Em seguida, ajuste a amostra de Candida albicans para 1 x 10 elevado a oito UFC por mililitro em PBS. Para preparar o inóculo para adição ao biofilme, ajuste o inóculo de Pseudomonas aeruginosa, Candida albicans e Staphylococcus aureus usando PBS. Para biofilmes monoespécies, pipetar 10 microlitros do micróbio diluído no centro de um disco de policarbonato colocado no ágar SCFM2 1,5% técnico em placas de 6 poços.
Incubar a placa estaticamente a 37 graus Celsius por 24 horas antes do tratamento ou interrupção. Para biofilmes polimicrobianos, adicione 10 microlitros de cada Staphylococcus aureus e Candida albicans um sobre o outro no mesmo disco de policarbonato. Incubar o disco inoculado estaticamente durante 24 horas a 37 graus Celsius.
Após a incubação com pinça estéril, transfira os discos de policarbonato para placas de ágar SCFM2 1,5% técnicas frescas. Adicione 10 microlitros do 1 x 10 à potência de quatro UFC por mililitro de diluição de Pseudomonas aeruginosa em cima do biofilme pré-estabelecido de Staphylococcus aureus, Candida albicans. Incube por mais 24 horas a 37 graus Celsius.
Para começar, pegue o biofilme de colônia de interface de ar sólido de Pseudomonas aeruginosa, Staphylococcus aureus e Candida albicans. Adicione esferas de cerâmica com um diâmetro de 2,8 milímetros à placa e reticule a placa com UV. Usando uma pinça esterilizada por chama, transfira cinco esferas de cerâmica para um tubo homogeneizador estéril de dois mililitros.
Pipetar um mililitro de PBS para o tubo de homogeneização de dois mililitros. Vortex os tubos por pelo menos 10 segundos ou até que o biofilme tenha sido removido do disco de policarbonato, conforme determinado por inspeção visual. Uma vez removido, retire o disco de policarbonato, coloque os tubos com as esferas no homogeneizador e bata-os duas vezes por 10 segundos a seis metros por segundo com um intervalo de dez segundos entre os batimentos.
Agora despeje o biofilme interrompido do tubo homogeneizador em uma bijuteria de sete mililitros contendo quatro mililitros de PBS, resultando em um volume final de cinco mililitros. Centrifugar os tubos homogeneizadores a 8 000 x g durante dois minutos. Em seguida, transfira o líquido restante para a bijuteria de sete mililitros para garantir que todo o líquido seja transferido.

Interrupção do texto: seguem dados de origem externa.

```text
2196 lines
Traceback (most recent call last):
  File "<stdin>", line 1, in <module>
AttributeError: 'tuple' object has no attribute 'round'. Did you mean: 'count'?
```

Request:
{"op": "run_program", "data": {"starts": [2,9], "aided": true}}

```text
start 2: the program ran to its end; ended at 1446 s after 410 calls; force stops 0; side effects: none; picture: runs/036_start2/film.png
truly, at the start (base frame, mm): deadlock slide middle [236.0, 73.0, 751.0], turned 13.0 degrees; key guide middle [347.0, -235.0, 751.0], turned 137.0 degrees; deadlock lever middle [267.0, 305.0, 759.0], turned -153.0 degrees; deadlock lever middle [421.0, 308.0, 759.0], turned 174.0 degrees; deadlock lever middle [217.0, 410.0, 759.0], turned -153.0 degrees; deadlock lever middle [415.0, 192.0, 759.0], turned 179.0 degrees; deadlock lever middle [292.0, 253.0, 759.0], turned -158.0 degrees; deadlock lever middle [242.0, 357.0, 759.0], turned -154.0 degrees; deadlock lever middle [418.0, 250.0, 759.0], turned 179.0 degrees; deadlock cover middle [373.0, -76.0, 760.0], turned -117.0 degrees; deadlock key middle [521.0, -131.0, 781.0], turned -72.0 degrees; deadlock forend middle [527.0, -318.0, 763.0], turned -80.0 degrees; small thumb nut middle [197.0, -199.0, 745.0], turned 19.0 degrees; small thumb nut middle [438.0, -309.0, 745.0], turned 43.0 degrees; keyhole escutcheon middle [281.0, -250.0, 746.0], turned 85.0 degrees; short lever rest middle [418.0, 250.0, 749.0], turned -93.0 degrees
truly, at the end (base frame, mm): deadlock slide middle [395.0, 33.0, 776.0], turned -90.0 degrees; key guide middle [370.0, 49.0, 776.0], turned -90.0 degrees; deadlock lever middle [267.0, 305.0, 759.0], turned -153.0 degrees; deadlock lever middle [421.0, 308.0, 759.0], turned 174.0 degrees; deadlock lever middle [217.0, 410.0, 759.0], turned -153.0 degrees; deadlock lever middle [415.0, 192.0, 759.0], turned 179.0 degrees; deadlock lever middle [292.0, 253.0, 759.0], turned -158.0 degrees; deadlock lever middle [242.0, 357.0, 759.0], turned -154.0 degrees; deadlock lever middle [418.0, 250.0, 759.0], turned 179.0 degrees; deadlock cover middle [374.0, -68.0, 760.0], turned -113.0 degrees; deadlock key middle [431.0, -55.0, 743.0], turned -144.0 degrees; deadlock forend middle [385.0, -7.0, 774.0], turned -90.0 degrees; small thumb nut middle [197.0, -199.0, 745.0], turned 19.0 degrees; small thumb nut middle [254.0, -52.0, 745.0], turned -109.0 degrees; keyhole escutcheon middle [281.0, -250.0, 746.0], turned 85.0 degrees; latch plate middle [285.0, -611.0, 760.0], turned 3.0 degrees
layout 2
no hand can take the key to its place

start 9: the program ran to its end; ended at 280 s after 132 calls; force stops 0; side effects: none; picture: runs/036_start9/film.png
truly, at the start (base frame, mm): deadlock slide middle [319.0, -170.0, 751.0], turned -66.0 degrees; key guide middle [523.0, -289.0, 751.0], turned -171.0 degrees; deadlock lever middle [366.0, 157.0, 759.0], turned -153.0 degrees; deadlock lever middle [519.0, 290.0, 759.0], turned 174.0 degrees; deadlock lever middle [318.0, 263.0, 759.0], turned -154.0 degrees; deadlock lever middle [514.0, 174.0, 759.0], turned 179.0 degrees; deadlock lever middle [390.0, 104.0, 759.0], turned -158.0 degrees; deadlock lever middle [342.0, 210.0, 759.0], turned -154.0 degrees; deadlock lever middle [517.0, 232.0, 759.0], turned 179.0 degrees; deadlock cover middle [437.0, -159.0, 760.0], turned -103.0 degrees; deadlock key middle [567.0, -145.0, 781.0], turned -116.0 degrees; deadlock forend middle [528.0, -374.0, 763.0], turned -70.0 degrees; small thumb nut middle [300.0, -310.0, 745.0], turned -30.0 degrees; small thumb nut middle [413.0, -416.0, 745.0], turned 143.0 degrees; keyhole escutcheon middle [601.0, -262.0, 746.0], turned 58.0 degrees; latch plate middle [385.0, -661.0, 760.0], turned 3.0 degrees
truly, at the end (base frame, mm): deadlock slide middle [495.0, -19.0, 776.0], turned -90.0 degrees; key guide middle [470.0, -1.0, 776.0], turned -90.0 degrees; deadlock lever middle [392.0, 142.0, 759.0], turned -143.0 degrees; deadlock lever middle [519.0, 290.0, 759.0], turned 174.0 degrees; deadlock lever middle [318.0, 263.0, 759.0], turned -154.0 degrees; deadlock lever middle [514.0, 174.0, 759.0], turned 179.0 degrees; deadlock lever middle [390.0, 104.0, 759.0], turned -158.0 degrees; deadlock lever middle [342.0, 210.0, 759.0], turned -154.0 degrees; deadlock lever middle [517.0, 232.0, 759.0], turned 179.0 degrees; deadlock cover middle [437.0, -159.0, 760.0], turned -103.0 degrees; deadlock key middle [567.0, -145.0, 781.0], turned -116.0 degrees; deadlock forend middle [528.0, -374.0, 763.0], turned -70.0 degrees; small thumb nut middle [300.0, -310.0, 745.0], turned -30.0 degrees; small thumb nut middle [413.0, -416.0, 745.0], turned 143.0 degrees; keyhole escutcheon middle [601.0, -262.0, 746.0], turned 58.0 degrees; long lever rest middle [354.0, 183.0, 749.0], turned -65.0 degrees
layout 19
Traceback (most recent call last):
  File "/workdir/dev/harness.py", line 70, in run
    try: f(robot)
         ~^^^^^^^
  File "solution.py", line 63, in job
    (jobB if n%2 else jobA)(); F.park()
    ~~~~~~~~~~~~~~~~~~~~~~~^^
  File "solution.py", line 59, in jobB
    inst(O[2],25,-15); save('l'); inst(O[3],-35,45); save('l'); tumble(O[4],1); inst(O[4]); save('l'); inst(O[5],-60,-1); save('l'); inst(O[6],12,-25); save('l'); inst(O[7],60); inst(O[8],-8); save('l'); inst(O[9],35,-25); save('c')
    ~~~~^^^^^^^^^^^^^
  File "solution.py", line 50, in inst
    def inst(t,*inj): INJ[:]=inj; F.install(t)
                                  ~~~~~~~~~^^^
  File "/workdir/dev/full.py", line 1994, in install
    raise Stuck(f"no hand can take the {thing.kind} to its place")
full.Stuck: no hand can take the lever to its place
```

Adicione 200 microlitros do biofilme interrompido em uma placa preta de 96 poços de fundo transparente e, em seguida, pipete 10 microlitros de solução de resazurina a 0,02% em cada poço. Incube o biofilme tratado com resazurina em um leitor de placas a 37 graus Celsius. Aplique agitação orbital a cada 30 minutos por 10 segundos a 200 RPM antes de fazer qualquer leitura fluorescente.
Meça a fluorescência usando um comprimento de onda de excitação de 540 nanômetros e um comprimento de onda de emissão de 590 nanômetros. Os biofilmes monoespécies exigiram concentrações significativamente mais baixas de meropeném e tobramicina para atingir 50% de morte em comparação com os biofilmes polimicrobianos, com um aumento de dois log na concentração de antibióticos necessária para o último. A sobrevida de Pseudomonas aeruginosa aumentou em biofilmes polimicrobianos com 64 microgramas por mililitro de tobramicina, enquanto o meropenem apresentou diminuição na sobrevida em condições semelhantes.
Em biofilmes monoespécies, foi observada uma forte correlação entre a sobrevivência de Pseudomonas aeruginosa e sua atividade metabólica quando tratados com meropenam e tobramicina.